A third factor to consider in determining whether to pierce the veil of a limited liability company (LLC) is the degree to which the business and finances of the company and the member are intermingled. This factor may have numerous aspects which must be analyzed. Funds and assets should be separated and not commingled. Failure to maintain an arm's-length relationship between the member and company, as by not keeping separate bank accounts and bookkeeping records, may be weighed along with other factors. If the member treats limited liability company property as if it were that person's or company's personal property, a court should consider also this fact. Manipulation of assets and liabilities between the member and company so as to concentrate the assets in the former and the liabilities in the latter can be suggestive of improper use of the LLC as well. 
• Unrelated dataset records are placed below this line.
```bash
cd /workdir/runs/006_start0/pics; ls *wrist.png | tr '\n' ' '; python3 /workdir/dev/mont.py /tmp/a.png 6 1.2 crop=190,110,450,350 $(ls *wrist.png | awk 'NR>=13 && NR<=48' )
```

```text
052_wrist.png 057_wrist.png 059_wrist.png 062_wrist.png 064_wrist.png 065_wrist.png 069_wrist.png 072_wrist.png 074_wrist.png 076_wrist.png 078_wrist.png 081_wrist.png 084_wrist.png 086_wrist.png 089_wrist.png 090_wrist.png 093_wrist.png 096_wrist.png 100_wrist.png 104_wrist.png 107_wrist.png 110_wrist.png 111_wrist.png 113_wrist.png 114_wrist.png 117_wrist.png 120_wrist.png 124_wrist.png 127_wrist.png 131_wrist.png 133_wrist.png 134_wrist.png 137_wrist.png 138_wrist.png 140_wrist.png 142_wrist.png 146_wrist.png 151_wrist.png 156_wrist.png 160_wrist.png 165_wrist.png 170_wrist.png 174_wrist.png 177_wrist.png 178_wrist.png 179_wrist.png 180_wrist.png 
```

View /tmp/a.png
Appellee-plaintiff Western Echosystems Technology, Inc. ("Western") and GreenHunter Wind Energy, LLC ("the LLC") entered into a contract whereby Western undertook to provide the LLC with consulting services related to the potential development of a wind turbine farm in Wyoming. While Western performed under the contract, the LLC paid nothing for Western's services. Western consequently brought a breach of contract action against the LLC and obtained a judgment in the amount of $43,646. The judgment could not be satisfied because the LLC had no assets upon which Western can execute. After learning that it could not collect on its judgments against the LLC, Western brought this action against appellant-defendant GreenHunter Energy, Inc., as the sole member of the LLC, seeking to pierce the LLC's veil and hold GreenHunter Energy, Inc. liable for the LLC's contractual obligations. The district court pierced the LLC's veil and awarded a judgment of $45,807 against GreenHunter Energy, Inc. for the amount the LLC had not paid under its contract with Western and for the sanctions incurred during the underlying action. GreenHunter Energy, Inc. appealed.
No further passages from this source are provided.